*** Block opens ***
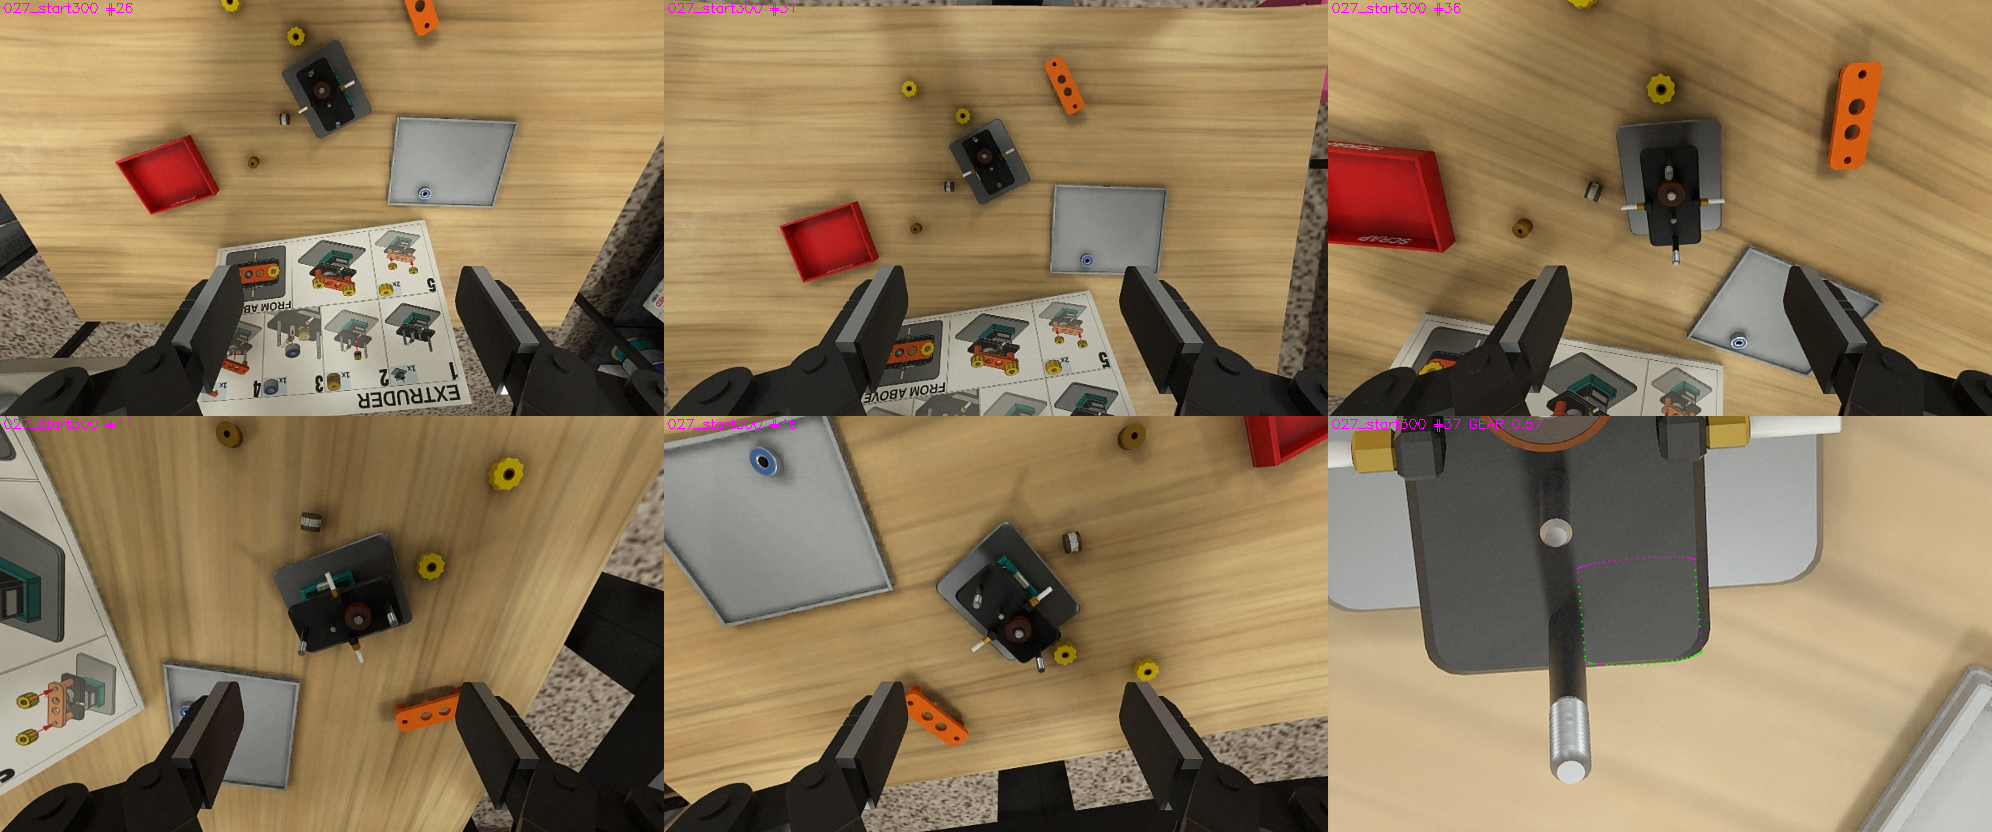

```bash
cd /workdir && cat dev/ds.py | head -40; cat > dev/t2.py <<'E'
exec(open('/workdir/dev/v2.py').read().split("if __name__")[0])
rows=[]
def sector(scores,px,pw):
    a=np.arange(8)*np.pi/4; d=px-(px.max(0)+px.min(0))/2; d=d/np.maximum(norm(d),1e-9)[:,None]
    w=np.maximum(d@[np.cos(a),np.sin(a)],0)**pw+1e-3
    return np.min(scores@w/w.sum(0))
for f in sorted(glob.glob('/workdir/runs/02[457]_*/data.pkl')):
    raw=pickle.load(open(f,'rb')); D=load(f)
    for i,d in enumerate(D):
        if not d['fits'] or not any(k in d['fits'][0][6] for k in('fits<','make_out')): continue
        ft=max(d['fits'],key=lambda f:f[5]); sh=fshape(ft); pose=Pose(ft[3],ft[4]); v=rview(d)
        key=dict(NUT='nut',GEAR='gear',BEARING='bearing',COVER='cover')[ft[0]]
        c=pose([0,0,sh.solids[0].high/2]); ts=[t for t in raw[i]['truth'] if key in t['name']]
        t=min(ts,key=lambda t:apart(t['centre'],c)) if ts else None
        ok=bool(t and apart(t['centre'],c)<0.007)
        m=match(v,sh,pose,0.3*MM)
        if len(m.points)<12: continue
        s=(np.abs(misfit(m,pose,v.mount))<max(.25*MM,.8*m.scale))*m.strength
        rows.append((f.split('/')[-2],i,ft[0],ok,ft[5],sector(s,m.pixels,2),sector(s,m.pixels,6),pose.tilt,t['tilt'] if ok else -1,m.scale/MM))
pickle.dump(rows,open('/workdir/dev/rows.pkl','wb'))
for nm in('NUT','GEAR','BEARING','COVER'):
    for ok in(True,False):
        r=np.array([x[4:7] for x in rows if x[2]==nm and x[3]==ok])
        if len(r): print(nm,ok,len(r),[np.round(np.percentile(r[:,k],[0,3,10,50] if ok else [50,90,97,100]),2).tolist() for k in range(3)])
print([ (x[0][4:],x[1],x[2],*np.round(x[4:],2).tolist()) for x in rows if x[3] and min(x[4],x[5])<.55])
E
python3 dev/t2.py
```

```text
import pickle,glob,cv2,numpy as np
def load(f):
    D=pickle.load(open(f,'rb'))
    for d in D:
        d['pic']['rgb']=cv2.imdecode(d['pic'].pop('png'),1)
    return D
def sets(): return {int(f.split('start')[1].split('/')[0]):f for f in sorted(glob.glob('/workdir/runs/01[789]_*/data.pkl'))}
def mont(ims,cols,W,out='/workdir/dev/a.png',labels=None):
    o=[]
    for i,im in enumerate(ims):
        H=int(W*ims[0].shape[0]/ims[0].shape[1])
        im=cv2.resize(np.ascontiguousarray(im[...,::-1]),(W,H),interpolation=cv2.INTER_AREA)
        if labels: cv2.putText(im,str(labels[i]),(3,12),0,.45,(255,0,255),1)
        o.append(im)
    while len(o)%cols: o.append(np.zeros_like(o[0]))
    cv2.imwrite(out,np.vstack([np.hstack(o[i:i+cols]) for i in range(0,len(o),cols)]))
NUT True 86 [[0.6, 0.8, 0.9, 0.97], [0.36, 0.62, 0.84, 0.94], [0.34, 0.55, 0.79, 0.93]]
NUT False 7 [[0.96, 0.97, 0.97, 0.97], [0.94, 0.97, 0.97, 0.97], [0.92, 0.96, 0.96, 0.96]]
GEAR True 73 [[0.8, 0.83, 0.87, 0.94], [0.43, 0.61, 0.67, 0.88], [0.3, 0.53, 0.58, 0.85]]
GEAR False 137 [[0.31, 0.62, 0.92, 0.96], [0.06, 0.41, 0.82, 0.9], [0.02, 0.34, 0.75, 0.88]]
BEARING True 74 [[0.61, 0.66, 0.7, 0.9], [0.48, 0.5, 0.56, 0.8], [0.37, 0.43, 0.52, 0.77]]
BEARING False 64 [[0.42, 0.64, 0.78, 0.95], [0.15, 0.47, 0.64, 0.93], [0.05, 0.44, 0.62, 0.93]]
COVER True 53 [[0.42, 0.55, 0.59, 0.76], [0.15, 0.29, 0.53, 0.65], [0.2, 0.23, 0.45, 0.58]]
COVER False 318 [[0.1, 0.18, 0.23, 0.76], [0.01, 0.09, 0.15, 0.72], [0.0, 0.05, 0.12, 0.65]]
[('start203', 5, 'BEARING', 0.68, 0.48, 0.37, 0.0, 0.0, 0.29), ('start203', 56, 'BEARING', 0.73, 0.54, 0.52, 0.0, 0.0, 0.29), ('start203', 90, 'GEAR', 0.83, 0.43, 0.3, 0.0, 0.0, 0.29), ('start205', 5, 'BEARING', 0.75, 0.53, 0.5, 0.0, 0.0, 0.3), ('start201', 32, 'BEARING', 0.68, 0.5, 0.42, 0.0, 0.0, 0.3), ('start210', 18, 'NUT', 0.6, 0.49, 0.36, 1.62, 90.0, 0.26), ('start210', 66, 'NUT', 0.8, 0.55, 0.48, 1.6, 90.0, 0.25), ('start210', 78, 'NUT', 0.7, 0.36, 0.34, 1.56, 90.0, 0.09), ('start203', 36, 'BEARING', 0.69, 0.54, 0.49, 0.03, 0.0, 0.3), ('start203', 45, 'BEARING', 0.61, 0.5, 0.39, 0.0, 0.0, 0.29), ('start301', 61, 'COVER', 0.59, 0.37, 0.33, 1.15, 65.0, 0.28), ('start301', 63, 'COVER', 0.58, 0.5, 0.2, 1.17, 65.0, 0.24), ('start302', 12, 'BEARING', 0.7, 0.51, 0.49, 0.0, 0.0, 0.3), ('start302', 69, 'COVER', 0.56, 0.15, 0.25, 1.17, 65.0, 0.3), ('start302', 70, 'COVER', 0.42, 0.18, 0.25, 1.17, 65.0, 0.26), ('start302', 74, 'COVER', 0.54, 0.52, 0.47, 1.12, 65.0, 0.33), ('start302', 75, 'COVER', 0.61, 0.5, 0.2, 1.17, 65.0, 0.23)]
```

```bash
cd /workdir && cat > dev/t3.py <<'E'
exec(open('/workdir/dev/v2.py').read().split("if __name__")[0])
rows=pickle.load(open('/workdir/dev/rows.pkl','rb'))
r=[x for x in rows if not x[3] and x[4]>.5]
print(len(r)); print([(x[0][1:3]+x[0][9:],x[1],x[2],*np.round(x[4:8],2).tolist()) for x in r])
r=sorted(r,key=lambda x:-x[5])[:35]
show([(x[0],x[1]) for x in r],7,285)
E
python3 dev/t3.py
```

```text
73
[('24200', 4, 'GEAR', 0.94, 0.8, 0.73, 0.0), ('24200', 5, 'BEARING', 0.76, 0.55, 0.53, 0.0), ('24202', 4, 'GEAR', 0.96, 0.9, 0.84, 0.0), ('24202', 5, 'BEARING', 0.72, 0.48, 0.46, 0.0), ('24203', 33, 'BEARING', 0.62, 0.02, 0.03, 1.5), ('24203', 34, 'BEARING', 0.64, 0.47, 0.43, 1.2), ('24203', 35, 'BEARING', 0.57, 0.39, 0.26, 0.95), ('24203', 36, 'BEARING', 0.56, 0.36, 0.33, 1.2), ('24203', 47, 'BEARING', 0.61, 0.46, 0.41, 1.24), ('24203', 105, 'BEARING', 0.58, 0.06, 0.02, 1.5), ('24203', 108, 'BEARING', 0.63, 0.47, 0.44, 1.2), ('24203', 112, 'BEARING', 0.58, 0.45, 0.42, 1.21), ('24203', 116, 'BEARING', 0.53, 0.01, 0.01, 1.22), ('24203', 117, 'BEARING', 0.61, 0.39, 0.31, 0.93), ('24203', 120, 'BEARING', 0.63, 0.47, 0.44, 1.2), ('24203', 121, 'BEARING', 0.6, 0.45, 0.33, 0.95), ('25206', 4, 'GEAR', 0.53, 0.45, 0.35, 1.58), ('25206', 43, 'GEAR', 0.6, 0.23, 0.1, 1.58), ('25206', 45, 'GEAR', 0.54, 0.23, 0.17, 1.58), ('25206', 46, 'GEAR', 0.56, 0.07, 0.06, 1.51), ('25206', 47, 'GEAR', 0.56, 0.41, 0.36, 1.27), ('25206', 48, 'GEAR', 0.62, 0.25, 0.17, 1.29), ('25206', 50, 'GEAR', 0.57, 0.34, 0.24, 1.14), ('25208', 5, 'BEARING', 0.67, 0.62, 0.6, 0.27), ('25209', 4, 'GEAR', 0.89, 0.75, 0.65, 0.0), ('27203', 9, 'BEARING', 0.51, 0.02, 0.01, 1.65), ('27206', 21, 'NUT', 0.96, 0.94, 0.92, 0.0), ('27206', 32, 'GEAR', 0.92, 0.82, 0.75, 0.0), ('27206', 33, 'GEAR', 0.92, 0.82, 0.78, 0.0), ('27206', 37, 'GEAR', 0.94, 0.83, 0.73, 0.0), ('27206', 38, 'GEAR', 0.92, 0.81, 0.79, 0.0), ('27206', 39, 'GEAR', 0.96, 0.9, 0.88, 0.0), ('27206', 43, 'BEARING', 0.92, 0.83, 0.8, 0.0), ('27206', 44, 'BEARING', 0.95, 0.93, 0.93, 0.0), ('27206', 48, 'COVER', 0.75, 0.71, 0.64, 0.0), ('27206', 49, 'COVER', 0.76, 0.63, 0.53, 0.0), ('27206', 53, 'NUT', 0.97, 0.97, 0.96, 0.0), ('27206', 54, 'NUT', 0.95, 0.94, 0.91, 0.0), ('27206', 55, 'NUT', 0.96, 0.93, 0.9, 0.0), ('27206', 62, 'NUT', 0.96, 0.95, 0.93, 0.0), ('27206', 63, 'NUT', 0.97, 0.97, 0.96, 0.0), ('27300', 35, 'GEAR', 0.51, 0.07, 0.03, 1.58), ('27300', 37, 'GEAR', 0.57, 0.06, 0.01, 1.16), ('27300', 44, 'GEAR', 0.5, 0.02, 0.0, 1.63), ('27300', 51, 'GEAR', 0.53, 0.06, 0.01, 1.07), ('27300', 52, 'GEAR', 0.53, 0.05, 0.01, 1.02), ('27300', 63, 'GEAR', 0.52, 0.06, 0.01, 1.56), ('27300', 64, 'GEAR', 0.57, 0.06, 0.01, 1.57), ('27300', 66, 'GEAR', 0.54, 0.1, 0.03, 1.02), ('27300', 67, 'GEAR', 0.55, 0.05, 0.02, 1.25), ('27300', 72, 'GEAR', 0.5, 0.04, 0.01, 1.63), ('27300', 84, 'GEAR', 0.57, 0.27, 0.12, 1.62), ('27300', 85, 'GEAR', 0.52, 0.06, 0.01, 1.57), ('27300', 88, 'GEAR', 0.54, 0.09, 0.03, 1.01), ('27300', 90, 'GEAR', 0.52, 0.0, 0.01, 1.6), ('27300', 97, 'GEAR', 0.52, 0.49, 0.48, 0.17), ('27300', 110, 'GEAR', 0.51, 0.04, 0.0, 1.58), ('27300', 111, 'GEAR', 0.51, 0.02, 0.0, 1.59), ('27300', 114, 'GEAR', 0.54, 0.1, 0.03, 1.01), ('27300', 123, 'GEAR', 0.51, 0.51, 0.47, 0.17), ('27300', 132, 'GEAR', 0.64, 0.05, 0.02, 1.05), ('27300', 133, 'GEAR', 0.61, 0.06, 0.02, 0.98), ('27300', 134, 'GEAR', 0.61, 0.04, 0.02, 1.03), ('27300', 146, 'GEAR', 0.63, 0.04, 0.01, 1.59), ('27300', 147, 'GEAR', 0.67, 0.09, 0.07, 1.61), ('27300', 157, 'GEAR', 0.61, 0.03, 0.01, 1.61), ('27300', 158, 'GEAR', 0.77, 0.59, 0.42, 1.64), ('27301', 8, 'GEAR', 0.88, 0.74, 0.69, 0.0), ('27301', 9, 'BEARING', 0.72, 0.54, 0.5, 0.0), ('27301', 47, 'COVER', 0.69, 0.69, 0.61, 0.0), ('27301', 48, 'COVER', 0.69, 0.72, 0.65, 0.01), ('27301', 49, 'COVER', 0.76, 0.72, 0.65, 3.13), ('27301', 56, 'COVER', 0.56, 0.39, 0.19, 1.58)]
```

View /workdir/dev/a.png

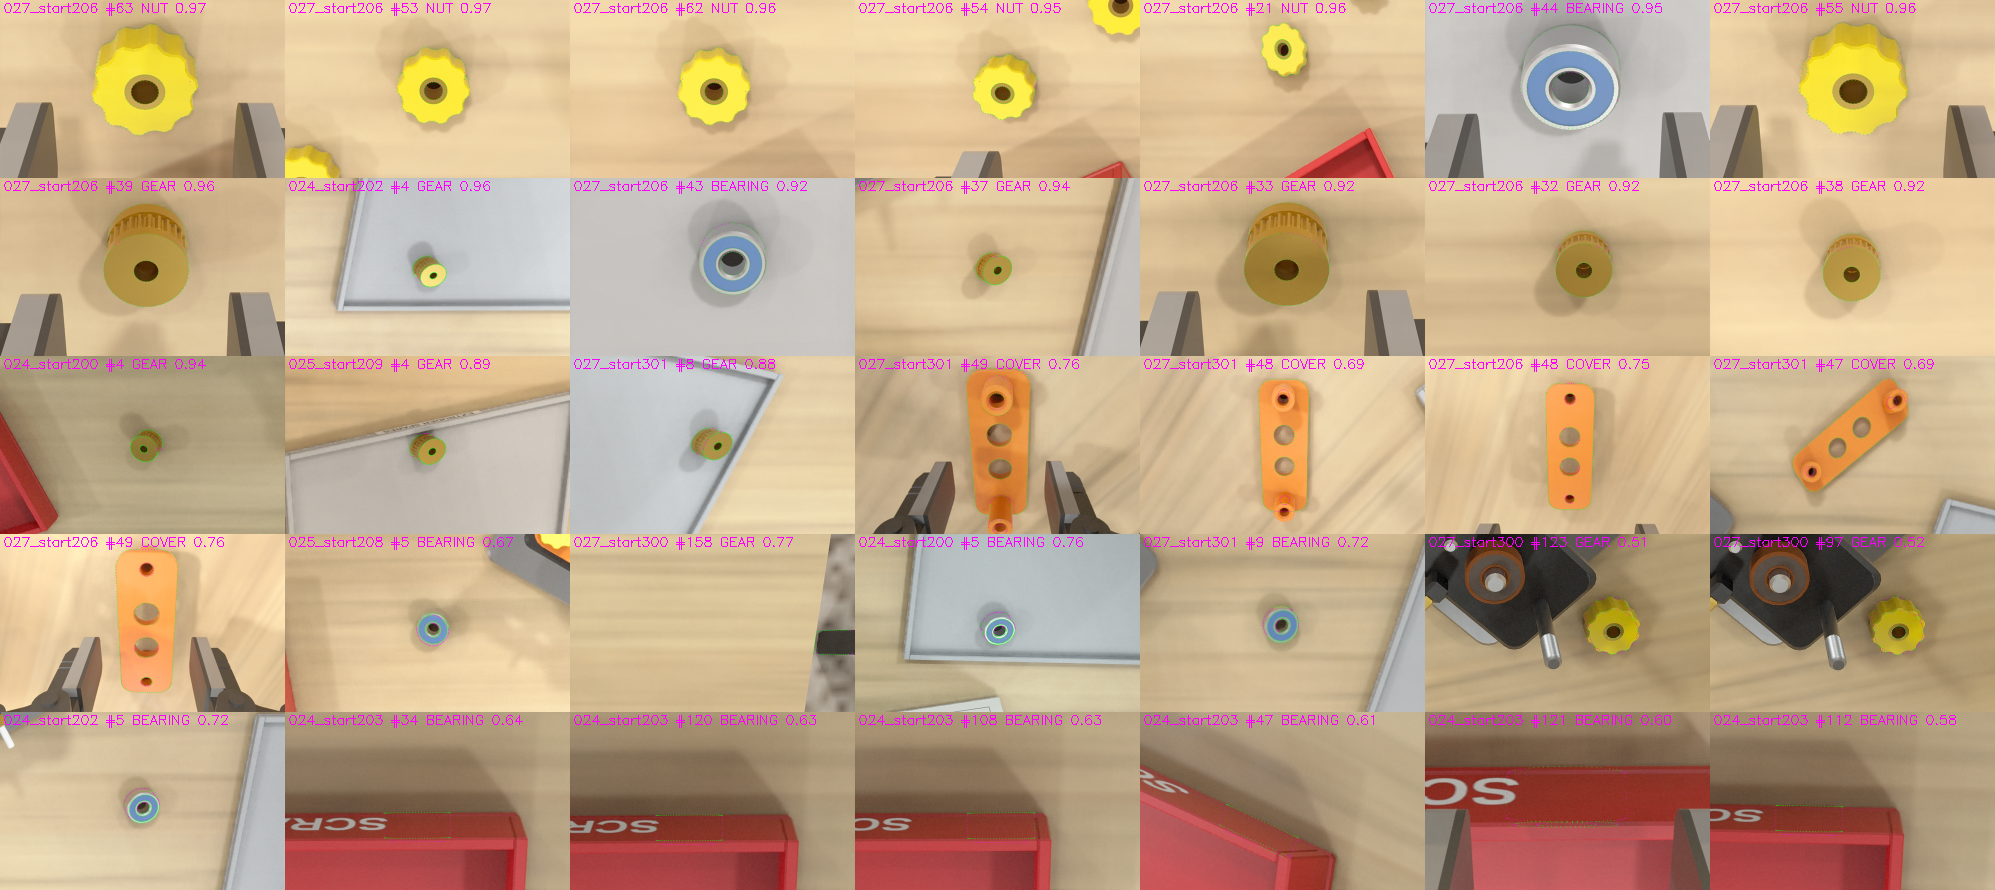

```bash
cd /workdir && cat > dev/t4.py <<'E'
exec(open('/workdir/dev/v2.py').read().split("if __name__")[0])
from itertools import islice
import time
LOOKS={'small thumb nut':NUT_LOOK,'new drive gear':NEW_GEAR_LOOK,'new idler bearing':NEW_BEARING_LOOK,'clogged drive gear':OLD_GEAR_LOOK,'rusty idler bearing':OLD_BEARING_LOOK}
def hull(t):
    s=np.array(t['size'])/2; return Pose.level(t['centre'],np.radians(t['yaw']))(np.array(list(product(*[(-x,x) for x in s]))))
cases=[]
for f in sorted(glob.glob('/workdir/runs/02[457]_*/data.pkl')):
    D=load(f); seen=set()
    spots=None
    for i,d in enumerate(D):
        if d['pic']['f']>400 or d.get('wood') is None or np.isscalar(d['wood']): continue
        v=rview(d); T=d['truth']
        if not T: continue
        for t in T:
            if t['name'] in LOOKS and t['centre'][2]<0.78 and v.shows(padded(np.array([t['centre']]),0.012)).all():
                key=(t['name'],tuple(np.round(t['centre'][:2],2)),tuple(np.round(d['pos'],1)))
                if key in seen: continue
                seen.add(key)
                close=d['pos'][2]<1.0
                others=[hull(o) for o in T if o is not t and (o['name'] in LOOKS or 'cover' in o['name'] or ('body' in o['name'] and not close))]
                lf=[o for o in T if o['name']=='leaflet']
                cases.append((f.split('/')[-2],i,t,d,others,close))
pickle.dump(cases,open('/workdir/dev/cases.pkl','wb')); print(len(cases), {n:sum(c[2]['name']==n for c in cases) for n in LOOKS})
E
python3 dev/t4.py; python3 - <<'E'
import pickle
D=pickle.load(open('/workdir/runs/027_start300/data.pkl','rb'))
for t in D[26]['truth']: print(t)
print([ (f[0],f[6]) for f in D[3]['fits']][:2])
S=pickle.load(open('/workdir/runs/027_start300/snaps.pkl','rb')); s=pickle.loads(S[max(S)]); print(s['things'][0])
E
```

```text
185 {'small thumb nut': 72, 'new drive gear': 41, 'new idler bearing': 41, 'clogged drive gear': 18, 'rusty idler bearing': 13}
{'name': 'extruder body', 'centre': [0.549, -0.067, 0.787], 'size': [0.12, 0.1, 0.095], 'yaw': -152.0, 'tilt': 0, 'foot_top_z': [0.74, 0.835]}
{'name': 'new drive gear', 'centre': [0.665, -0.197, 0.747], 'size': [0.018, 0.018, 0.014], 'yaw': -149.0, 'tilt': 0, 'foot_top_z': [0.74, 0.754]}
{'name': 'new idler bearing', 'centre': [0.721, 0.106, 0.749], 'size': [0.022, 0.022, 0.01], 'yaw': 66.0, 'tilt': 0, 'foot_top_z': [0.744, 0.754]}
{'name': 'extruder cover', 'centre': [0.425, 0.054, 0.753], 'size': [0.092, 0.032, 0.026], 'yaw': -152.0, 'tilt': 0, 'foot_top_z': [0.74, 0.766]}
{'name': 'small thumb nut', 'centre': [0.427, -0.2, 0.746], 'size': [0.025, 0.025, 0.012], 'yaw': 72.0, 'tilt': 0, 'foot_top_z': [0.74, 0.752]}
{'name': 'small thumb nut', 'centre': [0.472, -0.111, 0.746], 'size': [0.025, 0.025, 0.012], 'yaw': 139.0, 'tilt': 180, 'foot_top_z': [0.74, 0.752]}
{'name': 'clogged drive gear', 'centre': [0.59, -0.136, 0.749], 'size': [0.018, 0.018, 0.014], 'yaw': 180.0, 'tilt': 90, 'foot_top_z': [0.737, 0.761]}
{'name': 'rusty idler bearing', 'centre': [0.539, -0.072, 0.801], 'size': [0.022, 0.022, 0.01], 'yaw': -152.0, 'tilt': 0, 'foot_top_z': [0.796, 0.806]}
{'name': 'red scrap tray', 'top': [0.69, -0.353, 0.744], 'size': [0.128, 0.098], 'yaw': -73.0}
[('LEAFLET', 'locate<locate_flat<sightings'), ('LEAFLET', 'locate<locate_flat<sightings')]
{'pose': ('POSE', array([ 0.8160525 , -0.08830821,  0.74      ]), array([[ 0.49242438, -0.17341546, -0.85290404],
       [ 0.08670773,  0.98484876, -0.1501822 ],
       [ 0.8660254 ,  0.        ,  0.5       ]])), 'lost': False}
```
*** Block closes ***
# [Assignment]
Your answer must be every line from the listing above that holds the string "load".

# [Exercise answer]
    raw=pickle.load(open(f,'rb')); D=load(f)
def load(f):
    D=pickle.load(open(f,'rb'))
rows=pickle.load(open('/workdir/dev/rows.pkl','rb'))
    D=load(f); seen=set()
D=pickle.load(open('/workdir/runs/027_start300/data.pkl','rb'))
S=pickle.load(open('/workdir/runs/027_start300/snaps.pkl','rb')); s=pickle.loads(S[max(S)]); print(s['things'][0])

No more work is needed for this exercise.